One important thing I learned was that the lines don't cross like an X; the angle between them should be much smaller. Both lines lie on the same surface and their purpose is to communicate the direction of that surface so they need to flow in roughly the same direction. This was also emphasized in the last cube - you can see the lines go in different directions following the direction of the plane. This method made a lot of sense to me and even though I wasn't familiar with it and I hadn't used it before I really wanted to try it because it's so much more effective.
My first shading pass
At this point I had laid down most of the shading and understood basic cross-hatching technique. The feedback at this point was that the core-shadow on the pear needed emphasizing and some more tonal variation was needed - everything was very grey.
Initially I had tried to render the metal tin in the wrong order, starting with the stripes and reflections without having set down the basic form. It looked nothing like the actual object so I asked for help and ended up erasing what I had and starting with basic cylindrical form shading and then worried about conveying the metallic properties later.
Week 9 - final piece
Here's the final piece for week 7. I like crosshatching, I think it is really good at communicating the direction of planes so I am going to use it in the future.

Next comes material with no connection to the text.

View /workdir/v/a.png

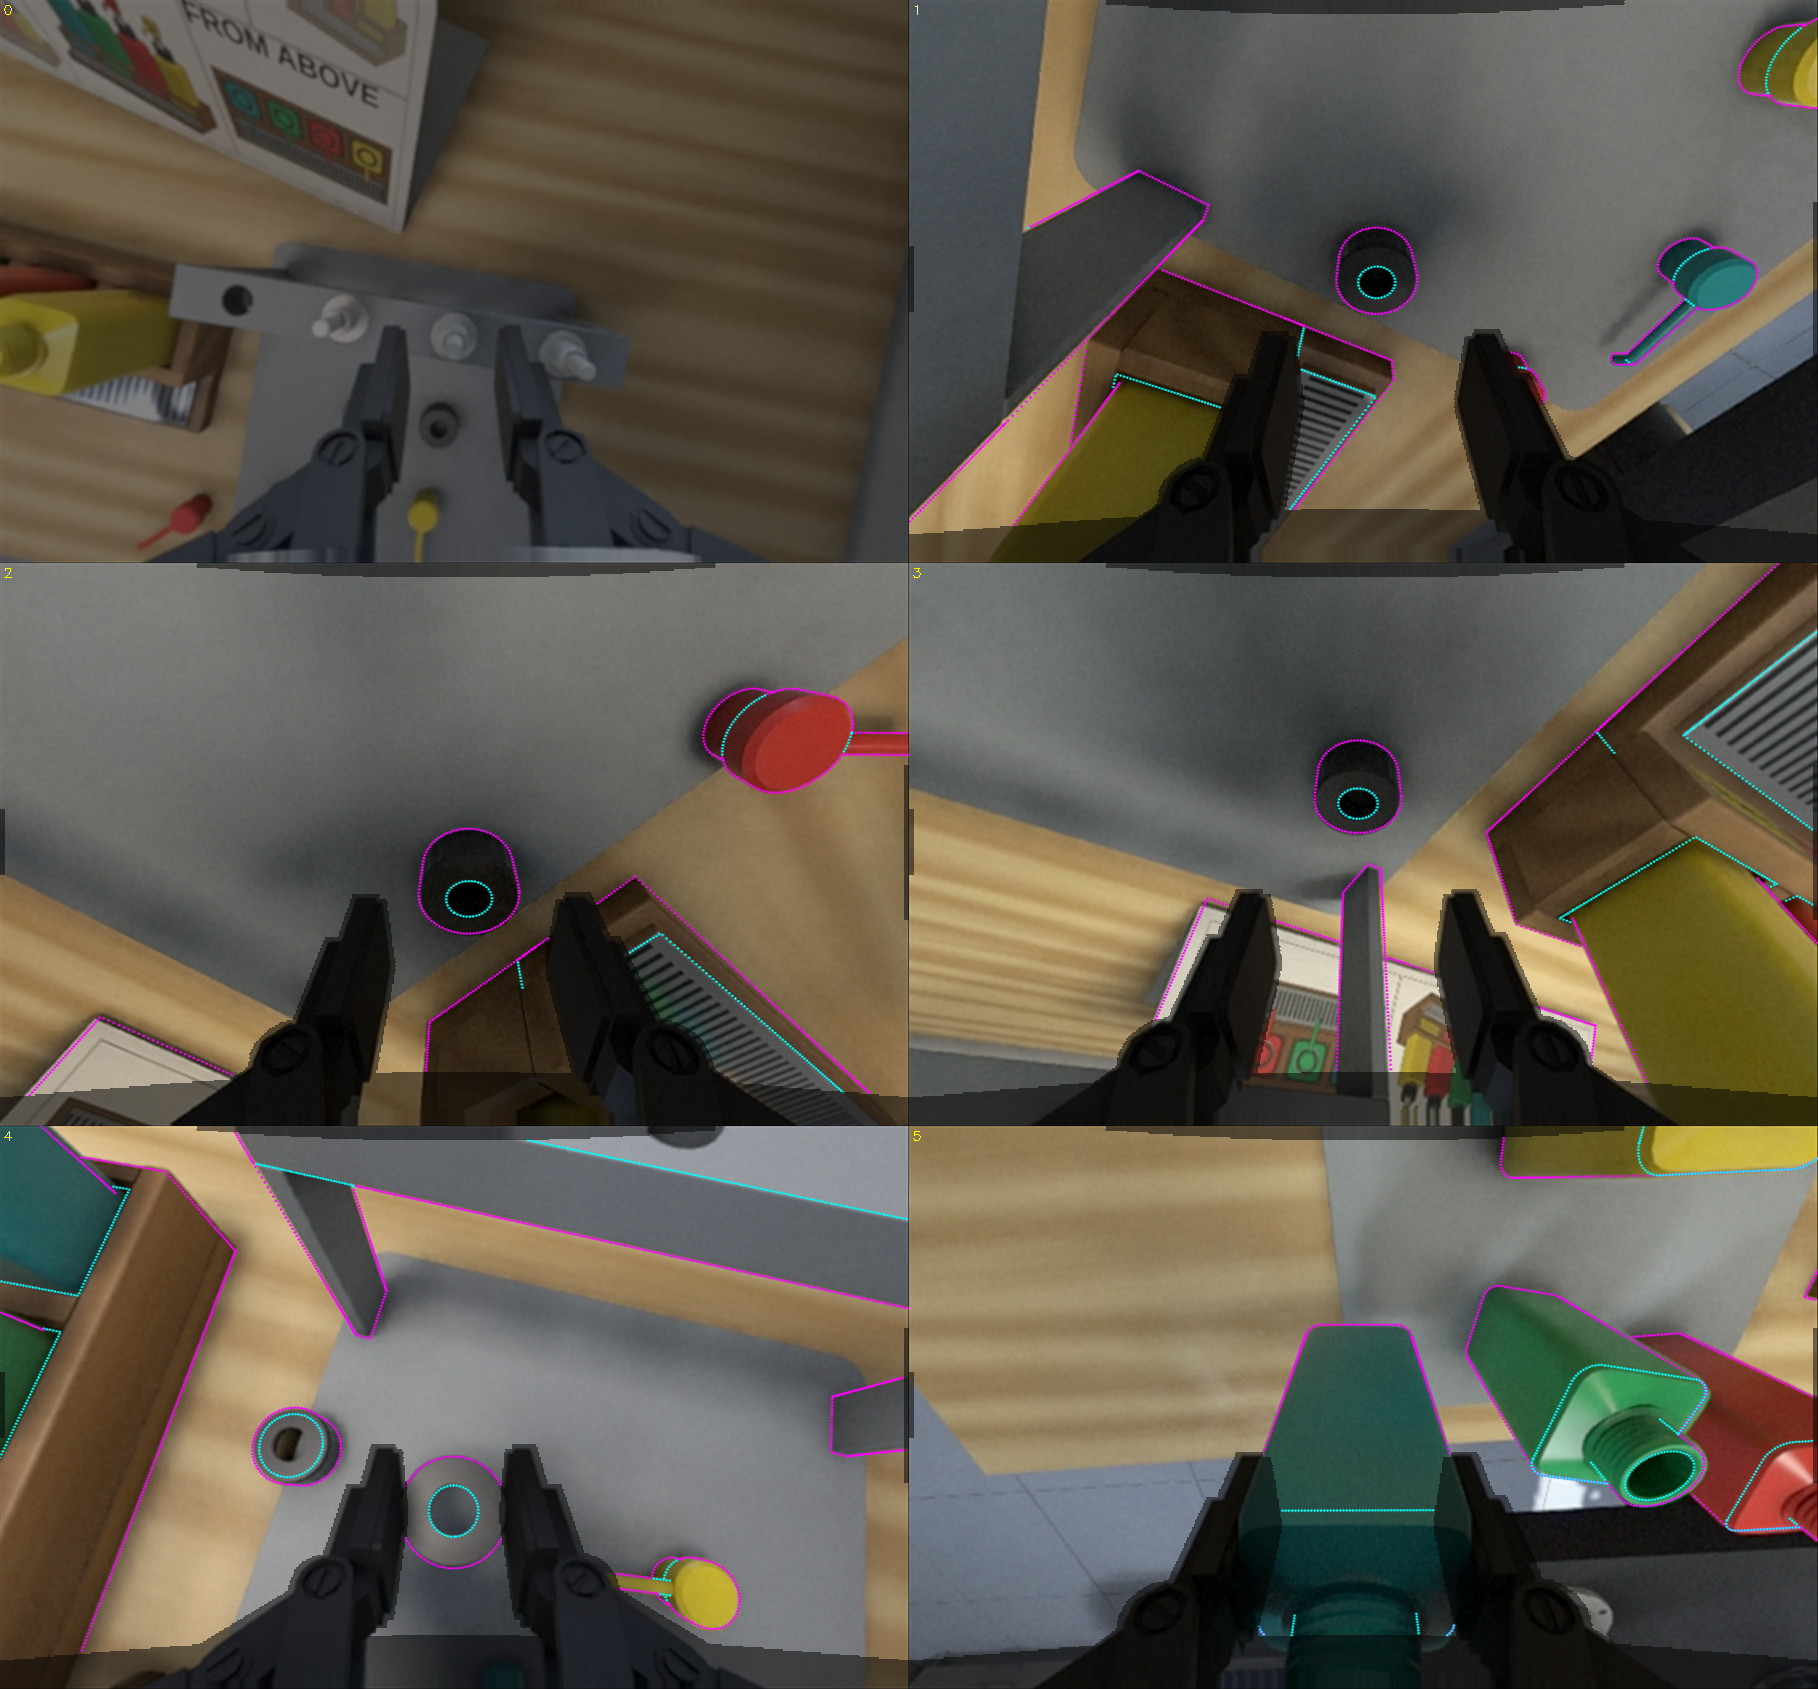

I think I over-shaded the white objets, leaving them too dark and grey looking compared to the original material. This was especially challenging where the white cup overlaps the white jug - I'm not sure how best to render this so I am planning to research or test out different ways of rendering white on white ready for next time.
As for the other objects I think they turned out well but the lack of contact shadows is off-putting. There weren't clear shadows in the image and I don't yet have the confidence to ray-trace and place them myself but next time I think it is something that would help the piece feel more grounded.
I think the apple and pear are the most effectively shaded. The metal tin looks a little bit distorted due to the angle of the crosshatching I chose but I did learn to prioritize form and render material second.
This week we focused on ellipses and how they can help build up the structure of a round 3D form accurately. Symmetry was a key focus which we used to prevent the forms from looking skewed, distorted or off balance.
The composition I chose had a variety of different shapes I could use as good practice of the ellipses technique. This composition was especially challenging as a result of the bottle lying on its side, which was something I struggled with in an earlier piece during week 5.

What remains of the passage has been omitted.